The General and The Jaguar is an account of that raid and what happened in both Mexico and the United States after it was over; but more than an account of the action as it occurred, it contains finely drawn character sketches of the Mexican revolutionaries who conducted it and of the Americans—civilians and soldiers—who endured it, and who avenged it with blood and hatred.
They’re all here: Maude Wright (overlooked by most historians), kidnapped by Villa from her farm near Casas Grandes and taken away to Columbus to witness the raid, not knowing if she would ever see her infant son again, thinking at any moment to have her throat slit by the filthy, starving, desperate Mexican peons who guarded her.
Along the trail, Maude’s husband Ed and his hired man, Frank Hayden, also taken at the farm, were indeed murdered by Villista soldiers—Dorados: Golden Ones. Several of these types would survive wounds to be hanged for their “crimes” by New Mexicans who decided they were dastardly bandits and terrorists and not at all honorable soldiers and prisoners of war.
General (then lieutenant) George S. Patton who served Blackjack as aide in the “punitive expedition” was ordered to cross the border by Woodrow Wilson and distinguished himself in action against the Carrancistas; Venustiano Carranza himself, who, as President of Mexico, feared invasion from the north more than any other foreign military possibility, considered gringo aggression a propensity rather than a mere possibility–it had happened before; Colonel Herbert J. Slocum, a West Point graduate, in charge of the Thirteenth Cavalry based at Columbus, whose reputation was greatly damaged by his response to Pancho Villa’s surprise raid on the military camp and town, even though his “response” accounted for some three hundred dead or captured Mexican raiders.

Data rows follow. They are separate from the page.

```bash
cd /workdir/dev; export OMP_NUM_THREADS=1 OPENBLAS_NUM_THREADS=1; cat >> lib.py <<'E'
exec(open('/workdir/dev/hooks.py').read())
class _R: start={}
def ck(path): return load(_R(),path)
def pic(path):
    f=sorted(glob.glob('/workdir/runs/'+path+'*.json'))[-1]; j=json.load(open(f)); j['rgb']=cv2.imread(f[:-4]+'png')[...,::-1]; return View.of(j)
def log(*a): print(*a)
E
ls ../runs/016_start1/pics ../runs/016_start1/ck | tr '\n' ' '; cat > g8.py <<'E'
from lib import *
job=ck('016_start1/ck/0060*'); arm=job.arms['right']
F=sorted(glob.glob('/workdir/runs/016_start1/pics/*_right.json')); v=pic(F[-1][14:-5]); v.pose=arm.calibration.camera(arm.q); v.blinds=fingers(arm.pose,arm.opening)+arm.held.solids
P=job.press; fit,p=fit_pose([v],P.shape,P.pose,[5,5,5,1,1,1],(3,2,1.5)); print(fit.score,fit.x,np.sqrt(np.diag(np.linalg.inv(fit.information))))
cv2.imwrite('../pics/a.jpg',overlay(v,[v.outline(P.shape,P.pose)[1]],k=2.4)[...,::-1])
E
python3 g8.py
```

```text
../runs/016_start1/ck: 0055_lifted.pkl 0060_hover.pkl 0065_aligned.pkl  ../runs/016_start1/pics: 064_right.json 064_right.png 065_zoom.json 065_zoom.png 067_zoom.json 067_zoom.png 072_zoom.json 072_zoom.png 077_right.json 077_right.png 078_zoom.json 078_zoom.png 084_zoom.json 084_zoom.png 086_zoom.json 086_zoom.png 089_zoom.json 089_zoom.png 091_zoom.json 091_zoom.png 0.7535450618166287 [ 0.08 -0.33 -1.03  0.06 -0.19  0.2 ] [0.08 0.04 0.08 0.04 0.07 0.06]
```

Subsequently though, as, being ill and uncertain and unable to distinguish his personal arms on the Expedition itself, Slocum was thought among some soldiers of the Thirteenth to be a coward. His reputation as a man and an American soldier was ruined—here Welsome leaves her reader to sift the evidence and judge for himself as to Slocum’s character—and there are the civilians who survived the gunfire and arson and mayhem brought down upon them that early morning in March, 1916; and they, too, are here permitted to tell their stories of that day. And there is Francisco Villa himself, “the microbe that managed to infuriate an elephant,” and what he, exhausted, sorely wounded and on the run from both the Americans and the Carrancistas, felt in his exaggerated being about the whole sorry mess.
The historical personalities mentioned and many others of equal or lesser light are depicted in language drawn from the author’s keen eye for detail and her obviously extensive and impeccable research into the events that unfolded at Columbus, New Mexico, and in northern Mexico just short of a century ago.